Did Andy drop his chain at 6km? He did well to get back on but they didn't look too damaged. Frank looked fairly relaxed at 2km.
@ChrisO @Chris
you're probably right - I'm just soooo in love with Faboo, that in my eyes he can do no worng - that would probably sound better if I was a girl admittedly
I suppose when you are Cancellara you get a lot of riders keen to ride your wheel. Over the years you've carried hundreds of weaker riders to better positions - some to places they've no right to be. That's OK. It's part of the package. Most of the time you can bury them at will...
But I can see how you might get the shits when riding at the highest level, in the biggest race of the year, the top riders in three other teams, one of which is wearing the bands, have no other strategy in the race except to sit in and be carried up to a winning position.
Just watched LBL finale again for the first time since seeing it live (thanks @Chris).
OMFG what a pile of steaming horseshit that was.
6km to go: sweet - about to see the Schlecks one-two the big dog... what will happen?
5km to go: any second now...
4km to go - leaving it a little late; com'n guys...
3km to go - WTF? Go now, one of you, go now!
2km to go HAVE YOU TWO EVEN SEEN A RACE BEFORE? DO YOU KNOW YOU'RE ALLOWED TO ATTACK HIM???!!!!111!!!?

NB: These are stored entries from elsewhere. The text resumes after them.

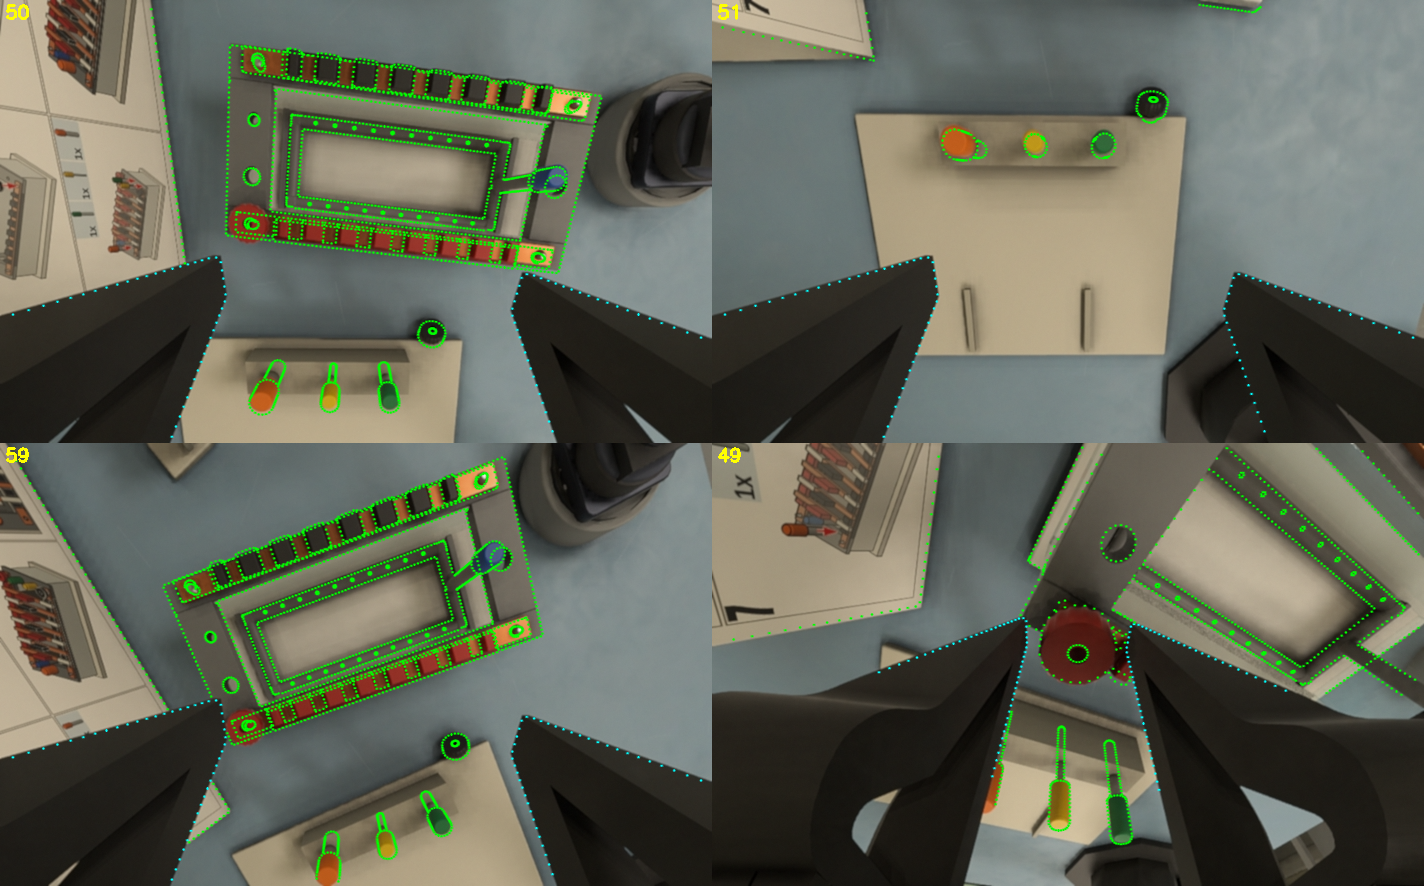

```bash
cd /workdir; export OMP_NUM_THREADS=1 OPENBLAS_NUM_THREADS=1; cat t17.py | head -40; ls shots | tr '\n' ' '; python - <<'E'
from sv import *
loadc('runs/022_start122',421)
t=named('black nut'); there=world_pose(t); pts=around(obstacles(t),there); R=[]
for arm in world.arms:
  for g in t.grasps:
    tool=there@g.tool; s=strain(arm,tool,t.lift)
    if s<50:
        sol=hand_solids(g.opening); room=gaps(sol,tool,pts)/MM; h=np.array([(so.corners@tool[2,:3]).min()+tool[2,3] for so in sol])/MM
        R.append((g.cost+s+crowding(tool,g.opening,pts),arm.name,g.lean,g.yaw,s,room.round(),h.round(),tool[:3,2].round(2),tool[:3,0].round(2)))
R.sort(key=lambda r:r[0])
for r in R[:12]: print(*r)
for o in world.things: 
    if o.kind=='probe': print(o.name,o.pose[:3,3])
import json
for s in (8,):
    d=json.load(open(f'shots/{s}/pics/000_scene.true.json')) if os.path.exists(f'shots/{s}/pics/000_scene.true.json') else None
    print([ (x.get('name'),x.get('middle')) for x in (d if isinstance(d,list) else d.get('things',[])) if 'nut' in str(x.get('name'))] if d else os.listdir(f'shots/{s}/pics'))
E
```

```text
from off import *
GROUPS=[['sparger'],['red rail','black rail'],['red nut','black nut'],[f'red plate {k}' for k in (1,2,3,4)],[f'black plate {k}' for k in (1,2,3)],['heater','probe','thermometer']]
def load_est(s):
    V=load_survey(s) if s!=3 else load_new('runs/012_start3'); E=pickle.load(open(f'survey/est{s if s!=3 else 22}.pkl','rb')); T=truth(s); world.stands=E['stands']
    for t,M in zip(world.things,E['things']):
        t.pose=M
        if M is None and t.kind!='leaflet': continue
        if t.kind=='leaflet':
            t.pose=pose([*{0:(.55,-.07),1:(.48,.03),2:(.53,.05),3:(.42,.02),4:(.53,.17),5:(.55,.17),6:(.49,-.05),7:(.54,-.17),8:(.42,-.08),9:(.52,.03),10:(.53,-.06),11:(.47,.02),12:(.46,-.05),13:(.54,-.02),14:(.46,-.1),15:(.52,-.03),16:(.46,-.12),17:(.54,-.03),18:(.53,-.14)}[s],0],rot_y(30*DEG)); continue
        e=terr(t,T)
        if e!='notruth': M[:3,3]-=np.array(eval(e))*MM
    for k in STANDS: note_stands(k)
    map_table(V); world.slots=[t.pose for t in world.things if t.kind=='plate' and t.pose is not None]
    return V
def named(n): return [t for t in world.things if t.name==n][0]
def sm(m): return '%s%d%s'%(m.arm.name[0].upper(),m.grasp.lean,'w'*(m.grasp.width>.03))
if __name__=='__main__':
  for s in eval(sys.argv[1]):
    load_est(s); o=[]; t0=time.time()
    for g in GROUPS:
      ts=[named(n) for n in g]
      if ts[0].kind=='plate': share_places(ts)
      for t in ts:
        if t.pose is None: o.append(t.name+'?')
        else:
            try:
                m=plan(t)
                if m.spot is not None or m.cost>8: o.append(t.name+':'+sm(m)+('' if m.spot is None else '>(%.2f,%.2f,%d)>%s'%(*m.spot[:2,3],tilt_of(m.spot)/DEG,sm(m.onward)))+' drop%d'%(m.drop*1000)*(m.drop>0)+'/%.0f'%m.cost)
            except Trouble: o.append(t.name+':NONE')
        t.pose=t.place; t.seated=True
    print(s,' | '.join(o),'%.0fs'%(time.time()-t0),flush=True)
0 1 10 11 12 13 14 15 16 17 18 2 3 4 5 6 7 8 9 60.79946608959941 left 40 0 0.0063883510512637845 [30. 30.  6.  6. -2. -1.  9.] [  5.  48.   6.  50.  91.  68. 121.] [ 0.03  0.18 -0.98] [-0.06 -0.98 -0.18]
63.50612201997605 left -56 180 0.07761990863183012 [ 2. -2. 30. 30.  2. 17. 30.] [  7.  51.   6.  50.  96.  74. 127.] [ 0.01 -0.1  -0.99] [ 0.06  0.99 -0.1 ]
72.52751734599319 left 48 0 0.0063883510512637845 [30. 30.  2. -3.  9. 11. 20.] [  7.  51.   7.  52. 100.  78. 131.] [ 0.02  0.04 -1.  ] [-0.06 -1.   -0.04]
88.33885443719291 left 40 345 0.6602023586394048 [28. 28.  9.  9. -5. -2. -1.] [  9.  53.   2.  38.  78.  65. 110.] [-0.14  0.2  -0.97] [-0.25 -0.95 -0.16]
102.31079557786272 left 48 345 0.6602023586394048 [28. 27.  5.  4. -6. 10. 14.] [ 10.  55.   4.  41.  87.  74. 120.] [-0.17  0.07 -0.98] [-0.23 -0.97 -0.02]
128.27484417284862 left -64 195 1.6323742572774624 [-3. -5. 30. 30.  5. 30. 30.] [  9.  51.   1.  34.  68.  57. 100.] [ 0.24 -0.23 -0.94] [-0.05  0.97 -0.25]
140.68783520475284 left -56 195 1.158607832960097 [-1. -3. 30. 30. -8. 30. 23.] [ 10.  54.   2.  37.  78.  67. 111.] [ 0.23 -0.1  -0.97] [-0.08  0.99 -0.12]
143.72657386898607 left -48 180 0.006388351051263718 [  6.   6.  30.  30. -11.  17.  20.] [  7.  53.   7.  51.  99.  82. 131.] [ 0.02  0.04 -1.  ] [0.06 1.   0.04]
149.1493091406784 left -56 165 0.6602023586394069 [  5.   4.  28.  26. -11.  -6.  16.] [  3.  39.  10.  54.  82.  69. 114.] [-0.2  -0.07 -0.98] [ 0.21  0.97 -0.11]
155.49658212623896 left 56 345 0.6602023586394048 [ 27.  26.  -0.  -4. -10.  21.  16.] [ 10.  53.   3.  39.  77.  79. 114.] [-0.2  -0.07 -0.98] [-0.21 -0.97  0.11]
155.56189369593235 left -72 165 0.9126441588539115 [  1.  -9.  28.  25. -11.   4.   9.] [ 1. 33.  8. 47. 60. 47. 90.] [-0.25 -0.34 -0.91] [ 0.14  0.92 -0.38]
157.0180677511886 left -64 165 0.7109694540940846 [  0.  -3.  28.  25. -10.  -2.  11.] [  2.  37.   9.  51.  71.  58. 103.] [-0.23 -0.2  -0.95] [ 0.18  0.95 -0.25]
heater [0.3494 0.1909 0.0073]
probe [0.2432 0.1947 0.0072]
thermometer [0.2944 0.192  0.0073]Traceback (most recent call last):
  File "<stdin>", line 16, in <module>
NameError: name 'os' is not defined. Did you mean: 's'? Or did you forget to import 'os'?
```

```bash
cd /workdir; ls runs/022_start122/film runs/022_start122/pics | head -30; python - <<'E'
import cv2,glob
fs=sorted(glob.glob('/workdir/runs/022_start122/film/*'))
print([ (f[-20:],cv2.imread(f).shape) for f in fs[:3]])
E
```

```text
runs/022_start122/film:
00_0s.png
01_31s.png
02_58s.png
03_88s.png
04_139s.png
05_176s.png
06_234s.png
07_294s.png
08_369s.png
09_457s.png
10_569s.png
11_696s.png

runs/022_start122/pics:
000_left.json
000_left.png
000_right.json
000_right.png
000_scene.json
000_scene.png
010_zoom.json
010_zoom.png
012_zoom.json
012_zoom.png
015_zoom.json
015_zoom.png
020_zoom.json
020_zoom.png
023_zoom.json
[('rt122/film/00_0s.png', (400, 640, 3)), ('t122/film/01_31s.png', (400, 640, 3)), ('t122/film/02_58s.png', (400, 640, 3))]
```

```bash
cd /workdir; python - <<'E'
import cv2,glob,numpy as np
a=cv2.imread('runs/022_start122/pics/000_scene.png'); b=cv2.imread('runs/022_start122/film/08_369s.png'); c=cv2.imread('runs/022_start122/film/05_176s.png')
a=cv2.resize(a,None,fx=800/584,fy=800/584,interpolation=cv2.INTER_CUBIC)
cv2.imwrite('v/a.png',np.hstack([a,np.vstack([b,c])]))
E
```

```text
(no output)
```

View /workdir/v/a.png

1km to go: NOTHING? YOU'VE GOT NOTHING?
Even when the one on the back (you know what? I don't care which one it is - they're the same guy) winds up to attack at the line, Gilbert doesn't even notice because he's started his own bemused sprint and just draws gently away.
Anti-V?
Well, V was as far from here as it could be. The Schlecks managed to deprive the world of seeing Gilbert lay down some V, so yeh, we are minus some V in 2011 because of this moment.
@Blah
And to the point above about Cuddle's TdF win being diminished by his rivals, if Gilbert hadn't been such a badass all year Frandy would have diminished his LBL win. Put down the Frandy coolaid and take off the tinfoil cycling cap. There's nothing to see there (litterally and figuratively).
@Chris
A la Ronnie Johns, "F'kin' spot on, mate!"
@brett
Because none of you fucking stood up when we were discussing it! Well, Brett did, but couldn't pick a moment, and Gianni and Marko were silent. Liege as Anti-V was never brought up. Besides, I wouldn't have stood for it anyway, because you can't award the Anti-V to the only two riders willing to stand up and fight Gilbert. Maybe the Anti-V goes to the rest of the bunch for being total asshats who just roll over and play dead.
Not to mention that none of you were willing to write the piece, which I asked if you would.
You lads need to go into your email and uncheck that box that says "Treat All Email From Frank as Spam".
@Oli
I know, I was twisting your words because you were twisting mine!
@Blah
The problem with watching the finale is that you miss the fact that they attacked from way back, and they left everyone else behind. The 60km of racing to that point is what emptied the tank and made for an admittedly infuriatingly frustrating finale. They are obviously cooked and Gilbert is not. Its no contest - they are simply outclassed. But at least they fought, which is more than the 217 other riders did.